I am very much of the view that social housing landlords should take a hard-line on criminality and anti-social behaviour, not least because doing so can help protect the victims of bad behaviour – more often than not, other social tenants.

However, there are plenty of practical and ethical challenges with this particular idea.

The practical challenges start with actually securing an eviction.

“Social housing landlords should take a hard-line on criminality and anti-social behaviour.”

While it may be possible to hold tenants responsible for actions of other household members, the threshold for eviction is likely to be very high. A landlord would need to demonstrate that action was both reasonable and proportionate.

This would most likely entail demonstrating that the tenant had be given ample chance to engage with the relevant authorities, as well as the small matter of presenting enough evidence to persuade the court that, on the balance of probabilities, another member of the household was engaged in serious criminal activity.

Absent an existing criminal conviction, this would be far from straightforward, and it would almost certainly come at the end of a process which involved exploring other potential remedies, like the use of a civil injunction.

Given the time, complexity and risk with all of the above, it may well be that the threat of eviction is hard to back up in practice. That in turn creates a risk that the threat itself becomes less effective over time, and that the confidence of communities is lost in the process.

Even if an eviction did take place, there is a small matter of what happens next. As one of Paradigm’s anti-social behaviour experts put it, the Police might prefer to know where their usual suspects are rather than having them “in the wind”.

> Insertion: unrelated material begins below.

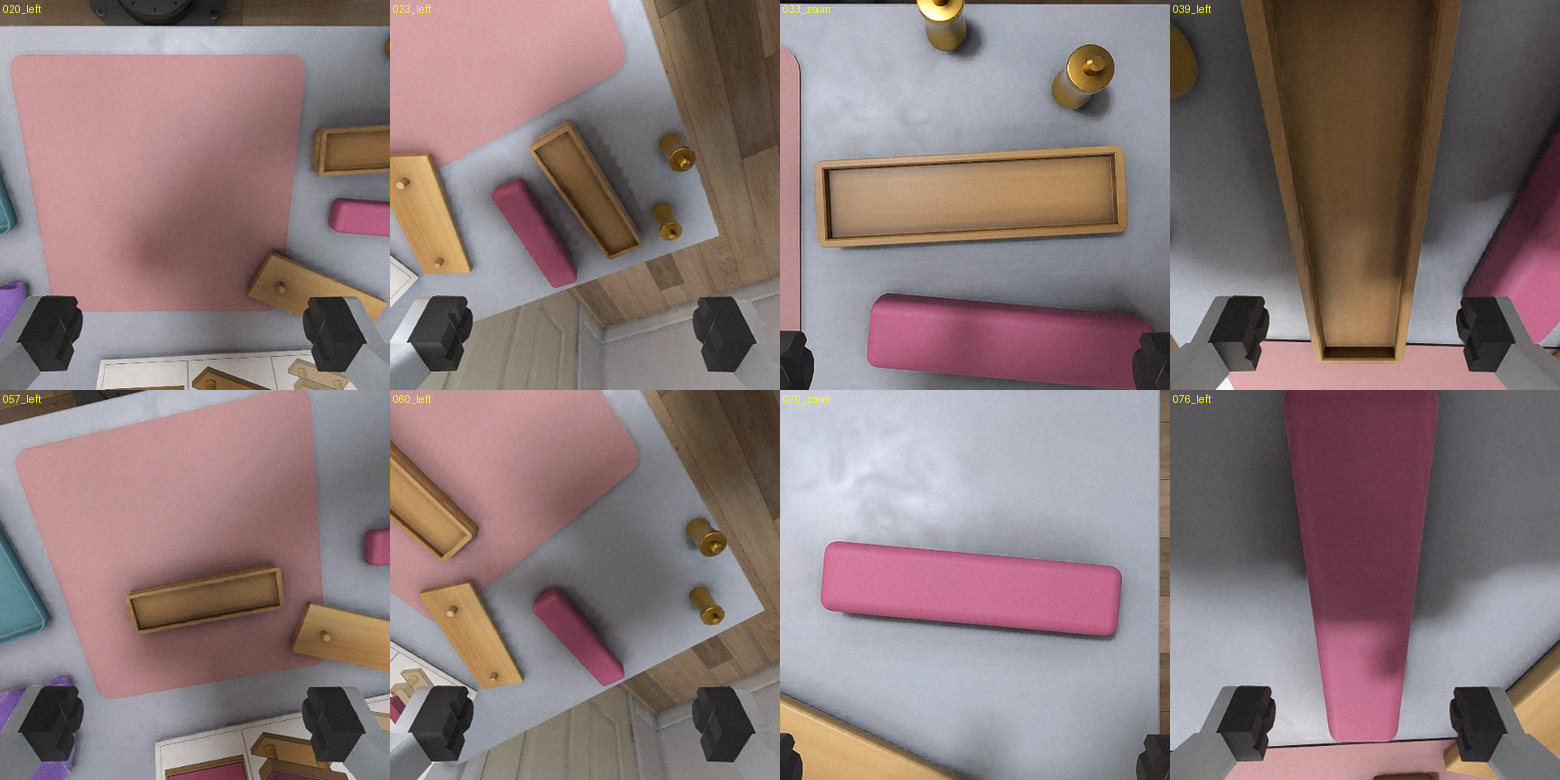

“It would be rough justice to evict a family that wants to do the right thing but is having trouble controlling one untoward teenager.”

The ethical dimension is also complex. If the parents of the alleged perpetrator simply refuse to engage, then perhaps we should have a little sympathy.

However, it would be rough justice to evict a family that wants to do the right thing but is having trouble controlling one untoward teenager.

There is plenty of scope for a grey area, and for the vulnerabilities of the tenant and/or other household members to become a factor.

So, perhaps unsurprisingly, my conclusion is that this proposal is not a panacea. Landlords may have a role in dealing with gang violence, but this will mean the careful use of a scalpel, not the application of a large sledgehammer – metaphorically, of course.

Like so many problems, this one is not quite as simple to solve as sections of the media might have us believe.